Стикович сделал движение, как бы порываясь встать, но остался на месте. Фортепьяно и скрипка в офицерском собрании давно уже снова играли (они исполняли третью, самую веселую и оживленную часть сонаты), звуки музыки сливались в ночи с шумом реки.
– Спасибо, об этом я слышал от людей поумнее тебя.
– Ну нет. Другие либо тебя не знают, либо лгут, либо думают так же, как я, но молчат. Все твои теории, все твои бесчисленные интеллектуальные занятия, как и любовь и дружба, – все они порождены амбицией, ложной, нездоровой амбицией, основанной на одном только тщеславии.
– Ха, ха!
– Да, да. И самая эта идея национального освобождения, столь пламенно тобой пропагандируемая, – и она тоже не что иное, как своеобразное проявление все того же тщеславия. Ибо ты не способен любить ни мать, ни сестер, ни родного брата, не говоря уж о какой-то там идее. Только из тщеславия ты можешь быть добрым, щедрым и самоотверженным. Оно – единственная сила, которая движет тобою, твоя святыня, единственное в мире, что ты любишь больше самого себя.
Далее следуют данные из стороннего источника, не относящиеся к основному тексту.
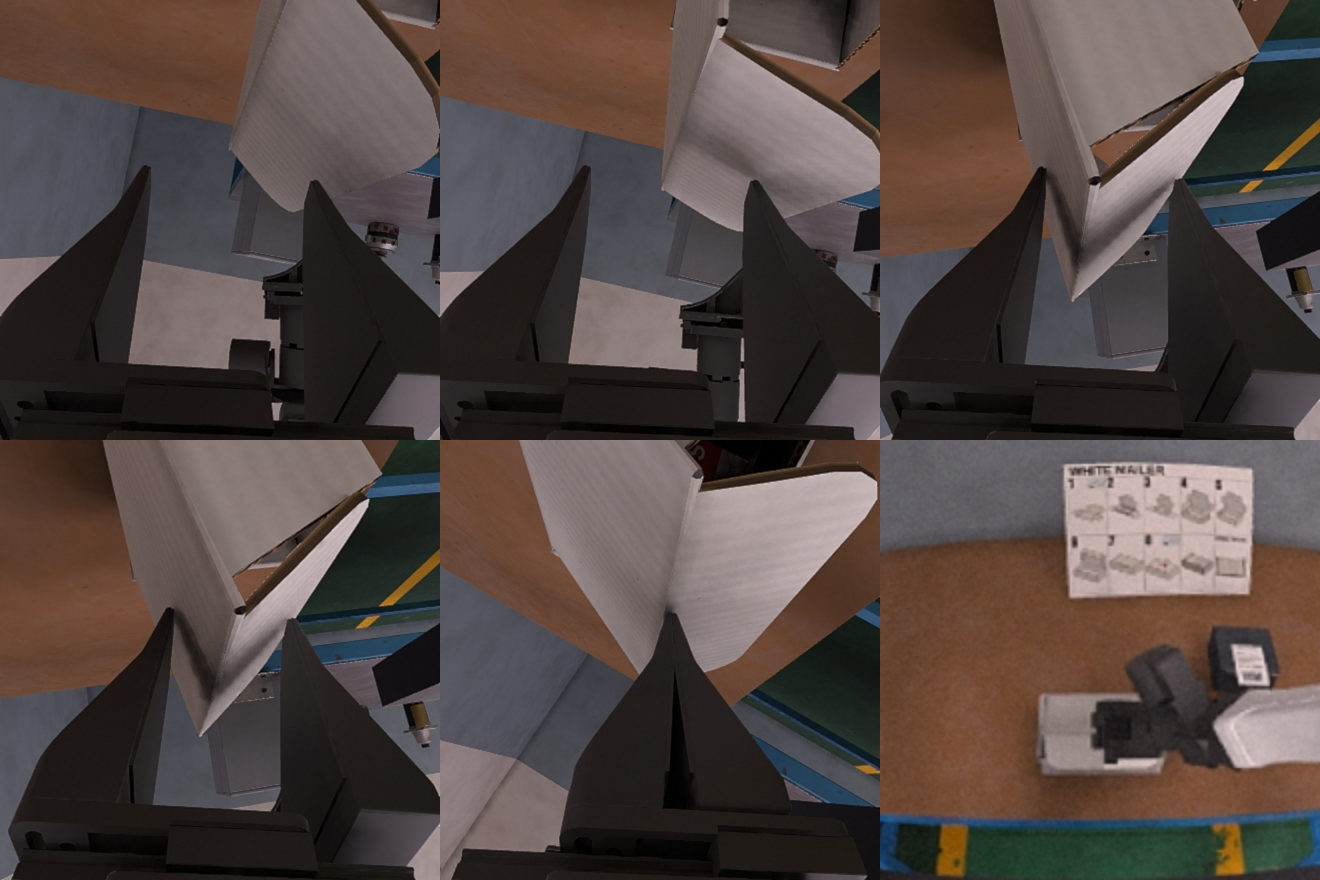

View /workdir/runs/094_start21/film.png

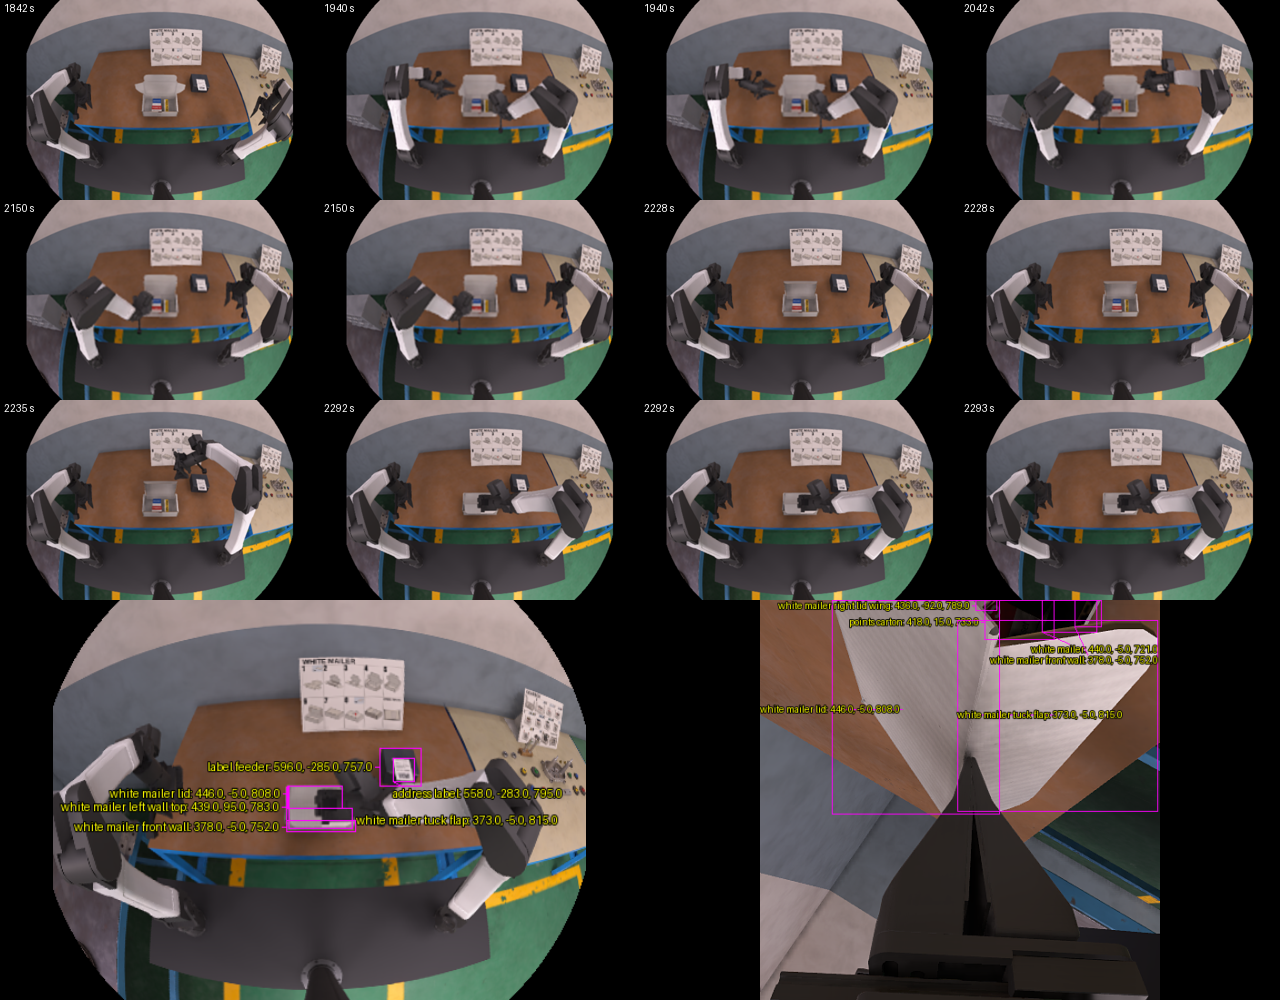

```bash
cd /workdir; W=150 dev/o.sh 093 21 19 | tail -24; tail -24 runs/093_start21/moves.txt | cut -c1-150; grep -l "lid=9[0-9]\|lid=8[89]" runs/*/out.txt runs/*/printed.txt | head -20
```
Твоя показная горячность и преданность национальным идеалам, науке, поэзии или еще какой-нибудь другой высокой цели, вознесшейся над интересами личности, конечно, введет в заблуждение любого, кто тебя не знает. Но ты не можешь надолго отдаваться чему-то одному – тщеславие не позволяет! Едва пропадает тщеславный интерес, как сейчас же охлаждается весь твой пыл и ты пальцем не пошевельнешь в защиту некогда близких тебе идей. В конце концов из-за него ты сам себя предашь, ибо ты не что иное, как раб собственного тщеславия. Меру своего тщеславия ты и сам не знаешь. Я же вижу тебя насквозь, и только я один знаю, что ты чудовищное порождение тщеславия.
Стикович ничего не отвечал. Ошеломленный страстной убежденностью этой речи, он с изумлением смотрел на своего товарища, столь неожиданно представшего перед ним в новой роли и новом свете. Протест и возмущение первых минут постепенно сменились в нем любопытством к язвительному потоку обличений, даже чем-то льстившим ему. Отдельные слова, правда, больно задевали его за живое, однако же все в целом, – беспощадное проникновение в его характер, – доставляло Стиковичу странное удовольствие. Ибо назвать молодого человека чудовищем – значит лишь польстить его самолюбию и гордости. Ему и в самом деле не терпелось, чтоб Гласинчанин продолжил это яростное копание в его душе, ослепительное высвечивание его скрытого «я»; в этом он видел как бы лишнее подтверждение его исключительности и всесилия. Застывший взгляд Стиковича остановился на белой плите мемориальной доски, ярко выступавшей в лунном свете. Пристально вглядываясь в загадочные письмена турецкой надписи, он как бы стремился вычитать в них истинный, сокровенный смысл того, что с такой жестокой убедительностью преподносил ему озлобившийся приятель.